For privacy reasons I can not share the exact copy of the e-mails on the list, but would it be possible to send it privately so devs could find out where might be the problem?
You can send it off list to me.
-- Mark Sapiro <mark@msapiro.net> The highway is for gamblers, San Francisco Bay Area, California better use your sense - B. Dylan
MegaBrutal via Mailman-users writes:
What I found out is that the second address must match the pattern "Some Name" <a.b0@example.com>. The e-mail is properly formatted when it gets into Mailman, but when it is sent out to list members, it gets malformed to Some@serverhostname.example.com.
This looks more like the kind of thing that an MTA sometimes does, rather than Mailman. Mailman does not modify addresses ever as far as I know, although in some cases it will substitute a different, fixed address for the original one in the message. (The three cases I know of are rewriting From to contain the list address for anonymous lists and DMARC mitigation, and it can be configured to substitute a fixed address in Reply-To.) Mailman doesn't do the kind of editing you describe, as far as I'm aware.
Is example.com your domain? If you can look at the MTA configuration for that domain, check for address rewriting in the configuration.
The easiest way to test it is to install the Mailhog application on the same host as Mailman, then configure Mailhog to send to the same SMTP gateway as Mailman, and configure Mailman to send to localhost and the Mailhog port. Mailhog will then capture Mailman's outgoing mail, you can check it in Mailhog's queue directory. Then you can release any non-test emails from Mailhog. If the messages captured by Mailhog show the problem, then it's probably Mailman.

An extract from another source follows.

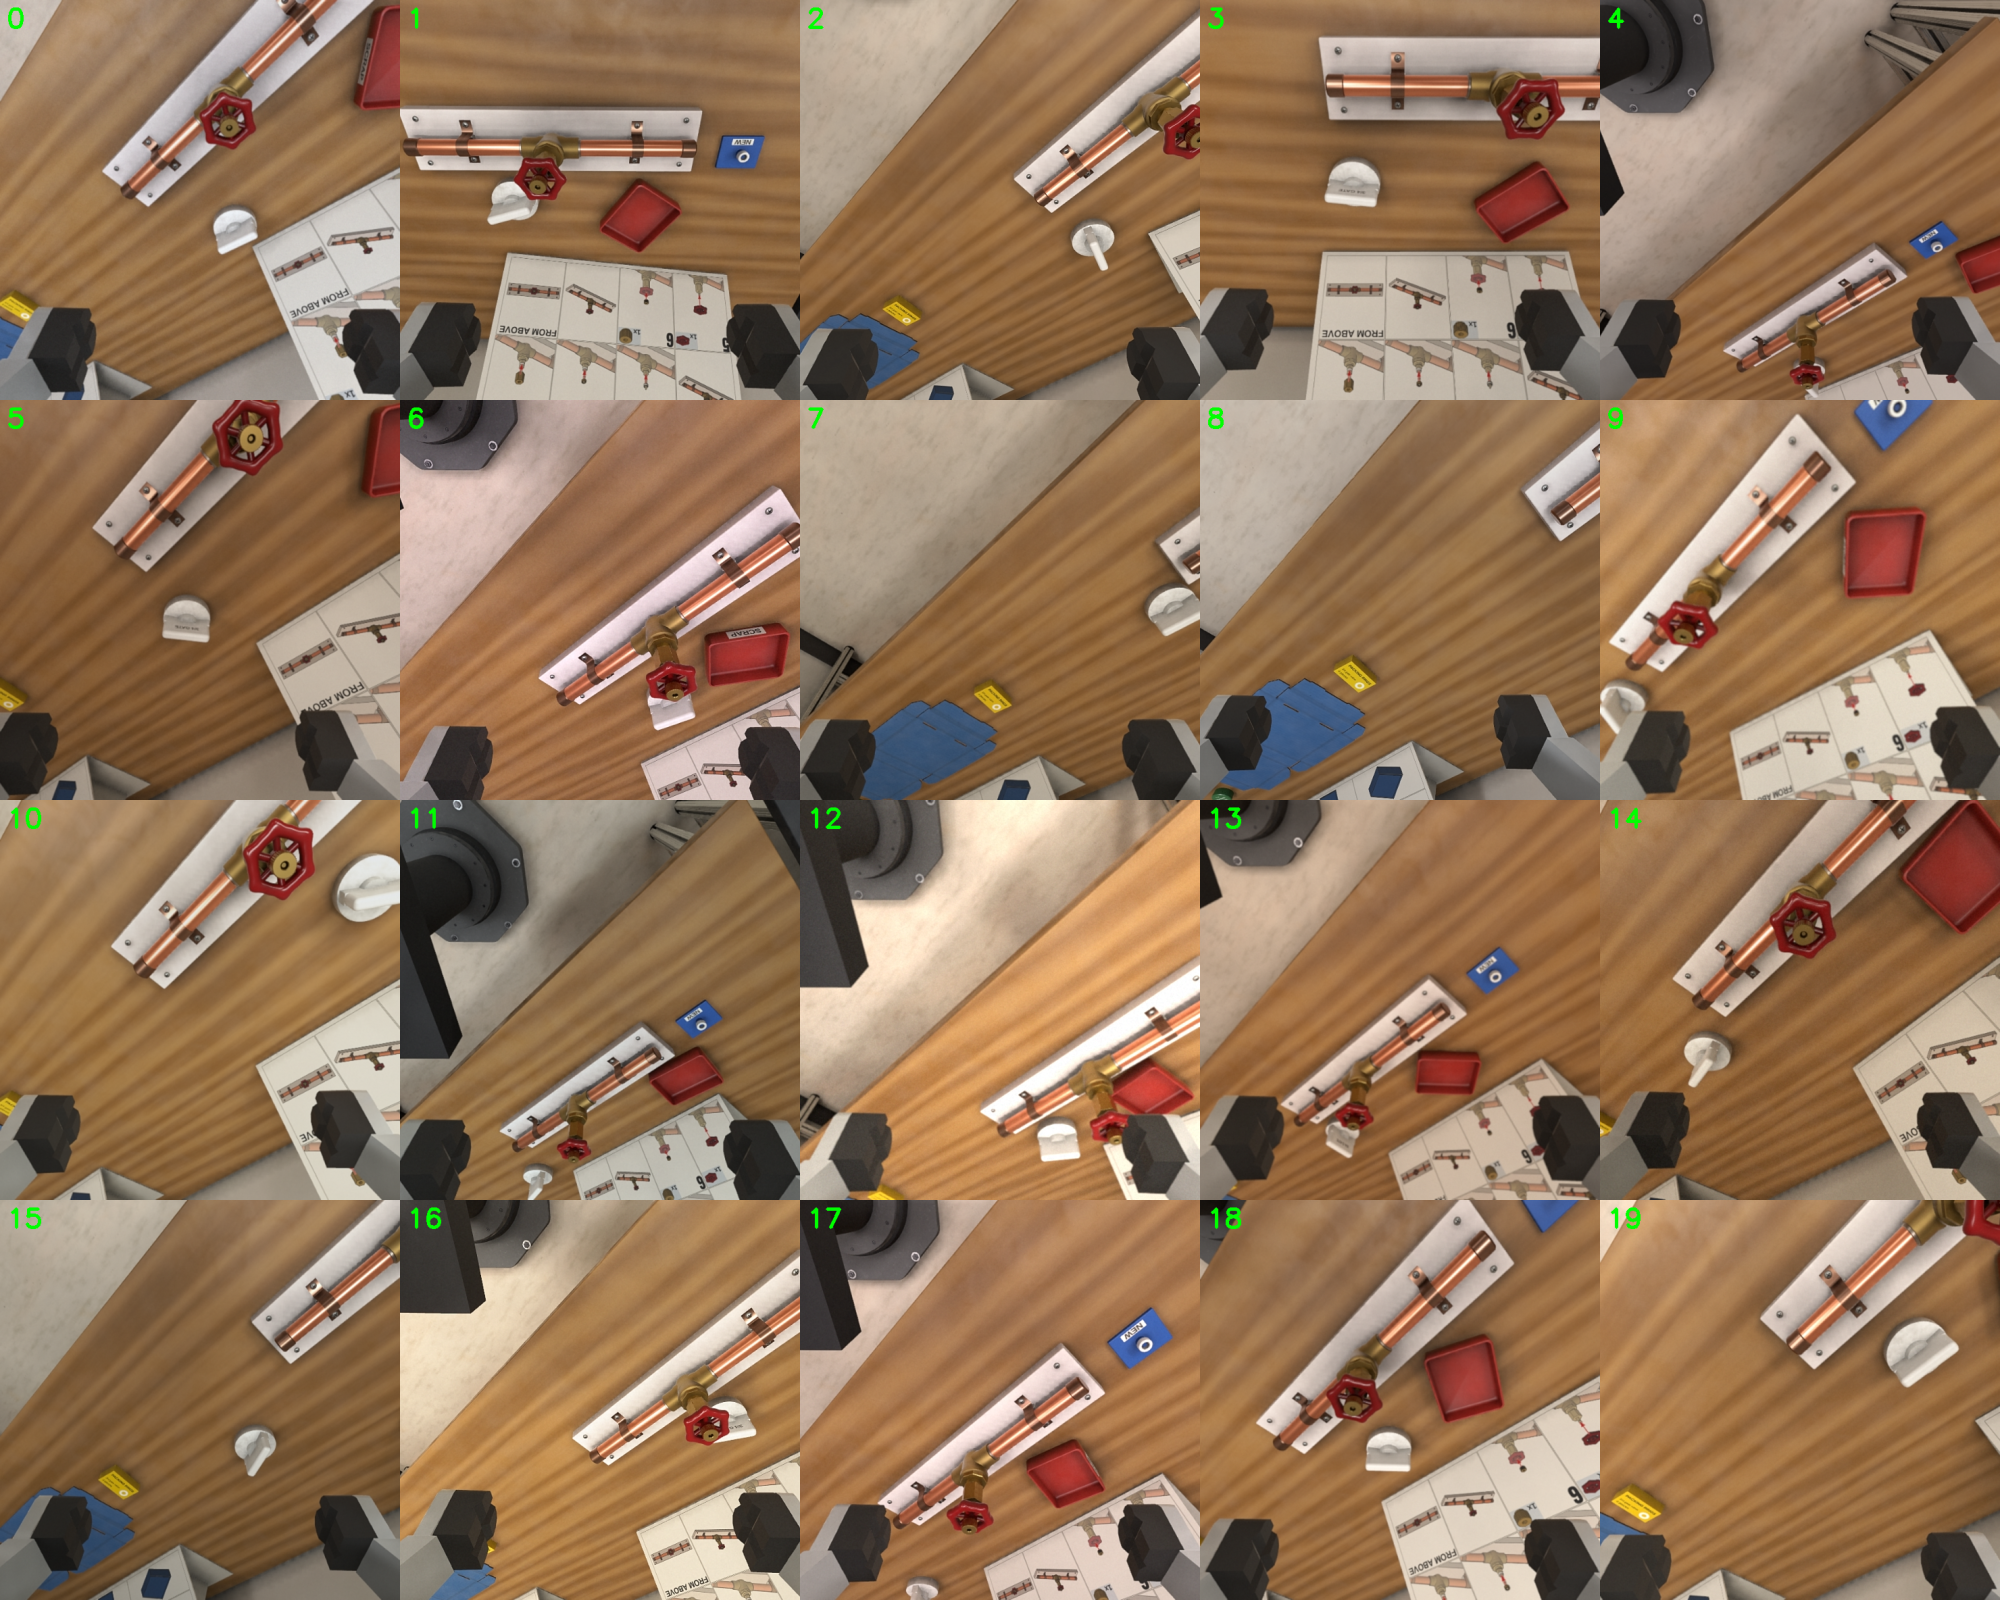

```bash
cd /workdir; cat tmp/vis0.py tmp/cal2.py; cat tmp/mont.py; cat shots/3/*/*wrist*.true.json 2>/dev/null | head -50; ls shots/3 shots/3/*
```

You can also get the same effect by just shutting down the MTA, and looking at the message in Mailman's 'out' queue (or perhaps the MTA's 'in' queue for some MTAs). But that would affect all incoming and outgoing mail, not just Mailman.
-- GNU Mailman consultant (installation, migration, customization) Sirius Open Source https://www.siriusopensource.com/ Software systems consulting in Europe, North America, and Japan
participants (3)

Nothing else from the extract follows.